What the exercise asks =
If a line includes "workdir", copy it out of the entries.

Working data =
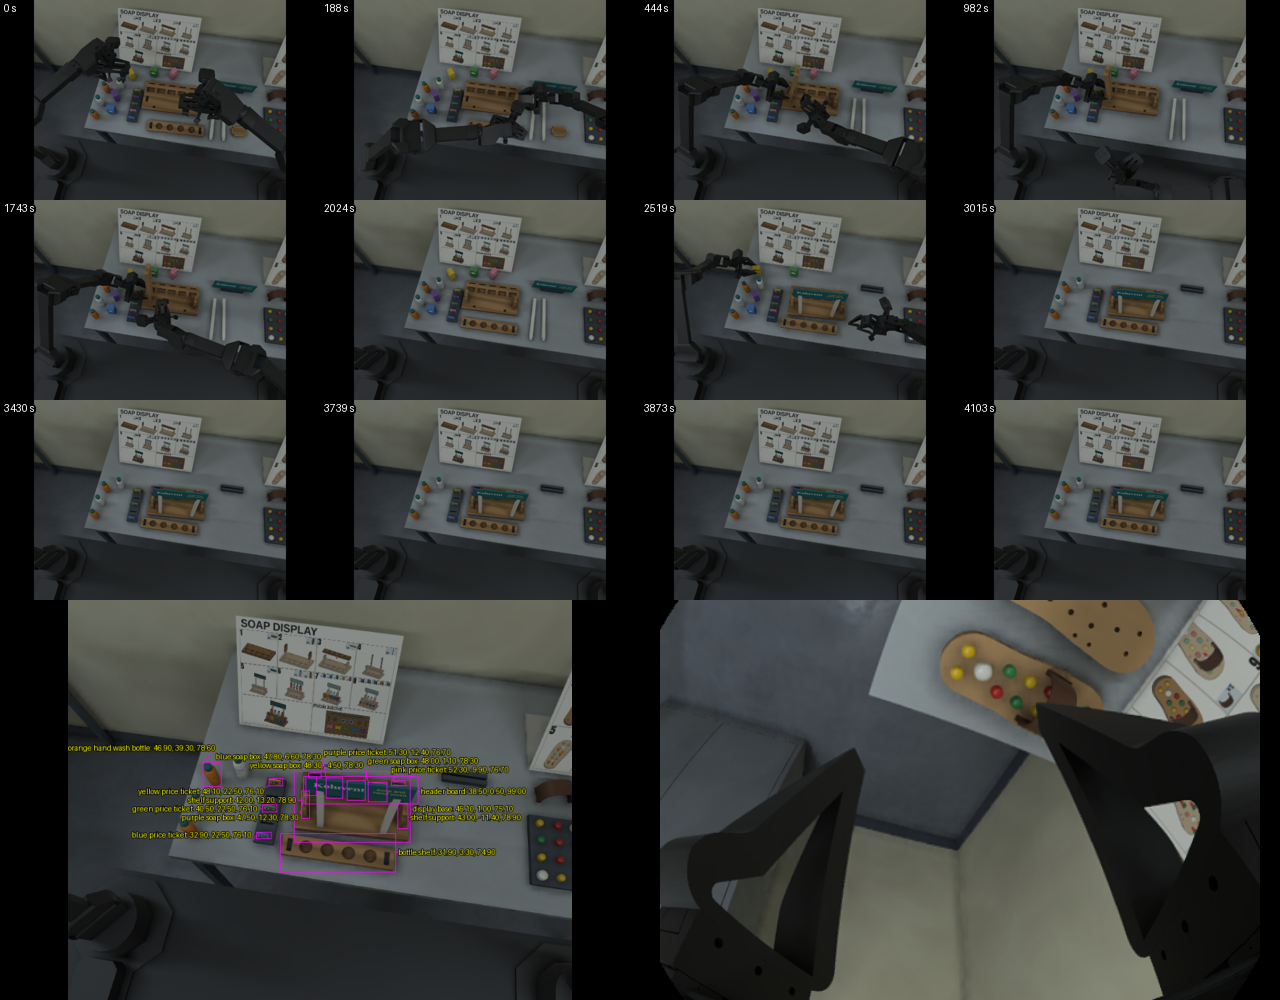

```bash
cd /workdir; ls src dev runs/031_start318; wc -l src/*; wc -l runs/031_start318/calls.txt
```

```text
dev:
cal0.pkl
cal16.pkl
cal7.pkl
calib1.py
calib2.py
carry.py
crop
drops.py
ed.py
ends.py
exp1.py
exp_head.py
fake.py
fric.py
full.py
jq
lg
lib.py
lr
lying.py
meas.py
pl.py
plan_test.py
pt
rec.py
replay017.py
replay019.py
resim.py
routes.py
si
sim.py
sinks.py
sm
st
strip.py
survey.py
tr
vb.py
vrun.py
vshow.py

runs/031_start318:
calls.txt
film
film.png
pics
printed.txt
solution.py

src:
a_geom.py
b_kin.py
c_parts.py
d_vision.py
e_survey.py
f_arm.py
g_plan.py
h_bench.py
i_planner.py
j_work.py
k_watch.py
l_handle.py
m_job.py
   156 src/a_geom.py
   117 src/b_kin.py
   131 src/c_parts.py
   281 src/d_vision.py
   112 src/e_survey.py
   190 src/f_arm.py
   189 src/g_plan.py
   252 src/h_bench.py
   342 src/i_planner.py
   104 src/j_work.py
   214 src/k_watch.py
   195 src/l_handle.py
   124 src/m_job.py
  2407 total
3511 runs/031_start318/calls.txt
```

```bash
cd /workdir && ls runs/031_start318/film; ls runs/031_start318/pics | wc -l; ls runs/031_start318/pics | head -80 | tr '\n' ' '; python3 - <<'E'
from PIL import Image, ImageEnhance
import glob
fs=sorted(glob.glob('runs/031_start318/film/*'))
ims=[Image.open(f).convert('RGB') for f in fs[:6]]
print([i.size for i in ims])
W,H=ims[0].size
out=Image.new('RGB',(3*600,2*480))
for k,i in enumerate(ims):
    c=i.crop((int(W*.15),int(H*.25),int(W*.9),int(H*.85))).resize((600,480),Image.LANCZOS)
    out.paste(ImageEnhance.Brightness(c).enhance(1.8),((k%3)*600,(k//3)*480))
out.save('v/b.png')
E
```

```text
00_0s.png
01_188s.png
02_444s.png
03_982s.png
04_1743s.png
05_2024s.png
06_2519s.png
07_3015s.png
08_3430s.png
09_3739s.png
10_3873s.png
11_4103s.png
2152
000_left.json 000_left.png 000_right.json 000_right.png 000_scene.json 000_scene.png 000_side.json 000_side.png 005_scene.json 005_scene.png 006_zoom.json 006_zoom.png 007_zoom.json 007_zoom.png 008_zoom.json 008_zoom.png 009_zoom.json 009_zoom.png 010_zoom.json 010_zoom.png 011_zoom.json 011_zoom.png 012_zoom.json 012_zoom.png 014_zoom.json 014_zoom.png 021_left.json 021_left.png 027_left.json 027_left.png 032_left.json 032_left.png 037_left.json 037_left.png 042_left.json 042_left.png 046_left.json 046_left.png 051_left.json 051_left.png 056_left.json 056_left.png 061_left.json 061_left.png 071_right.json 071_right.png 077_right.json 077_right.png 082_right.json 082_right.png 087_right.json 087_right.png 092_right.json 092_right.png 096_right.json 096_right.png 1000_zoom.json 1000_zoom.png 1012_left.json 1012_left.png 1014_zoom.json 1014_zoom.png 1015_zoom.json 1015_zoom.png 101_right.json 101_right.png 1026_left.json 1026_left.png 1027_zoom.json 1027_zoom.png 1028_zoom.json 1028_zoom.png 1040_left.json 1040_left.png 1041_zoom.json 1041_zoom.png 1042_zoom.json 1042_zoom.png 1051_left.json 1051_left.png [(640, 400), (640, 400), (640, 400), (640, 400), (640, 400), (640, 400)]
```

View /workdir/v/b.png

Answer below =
cd /workdir; ls src dev runs/031_start318; wc -l src/*; wc -l runs/031_start318/calls.txt
cd /workdir && ls runs/031_start318/film; ls runs/031_start318/pics | wc -l; ls runs/031_start318/pics | head -80 | tr '\n' ' '; python3 - <<'E'
View /workdir/v/b.png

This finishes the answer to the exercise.